I’ve posted on here before about the ex moving in with her new boyfriend out of town and not telling my partner. Things haven’t improved much....and I just can’t see how this will ever work when she has zero respect for him, refuses to listen to anything he says, and is so selfish and rigid. They argue, we are still stuck in a routine which is not working for us but she does not care. It causes stress, unhappy households and a SD who is constantly angry.

My other concern is how it then affects our DS. He’s unhappy too.

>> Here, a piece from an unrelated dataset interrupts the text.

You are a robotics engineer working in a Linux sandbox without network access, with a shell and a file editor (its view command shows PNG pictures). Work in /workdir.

I’ve been up half the night and now rambling. I just don’t think it works and I don’t know what to do, as if we reduced tile, SD May see it as her being rejected

OP posts:
thetrolleywitch · 23/06/2020 10:34

@Socialdistancegintonic

Completely agree *@thetrolleywitch* sorry you had to go through it. Saw my SDDs have to go between homes. As soon as they were older teenagers, they all stopped. You won’t find many of their age still doing it voting with their feet.
Yes, I forgot that aspect! Once you get to be an older teenager and are in a position to vote with your feet then you effectively end up choosing a parent which isn't a very nice position to be in. I ended up really upsetting my mum by choosing to spend the majority of time at my dad's but it wasn't because I preferred him- just that he lived closer to town and as a teenager that was important me!
madcatladyforever · 23/06/2020 10:44

I think it's the most awful thing to do to a child. I would have hated shuttling between homes leaving all my stuff behind, my son loathed it as his dad was incredibly petty and wouldn't let him bring anything there back to our home.
In the end I went to court and got 100% custody (1980's) because it was making my son really unhappy and disturbed mentally.
It's so easy for couples to hate each other to use the child as ammunition and it's just so unhealthy.
Its just so rare to find couples who are super mature and put the child first to make this work.

Mintjulia · 23/06/2020 10:50

It should be based on the child's preferences.

My DS doesn't like travelling, he hates being 40 miles away from his friends and no matter what he takes with him from one house to the other, he doesn't have what he needs.

But other children may love the fact that they are part of two households and can come and go, especially if those two houses are close by.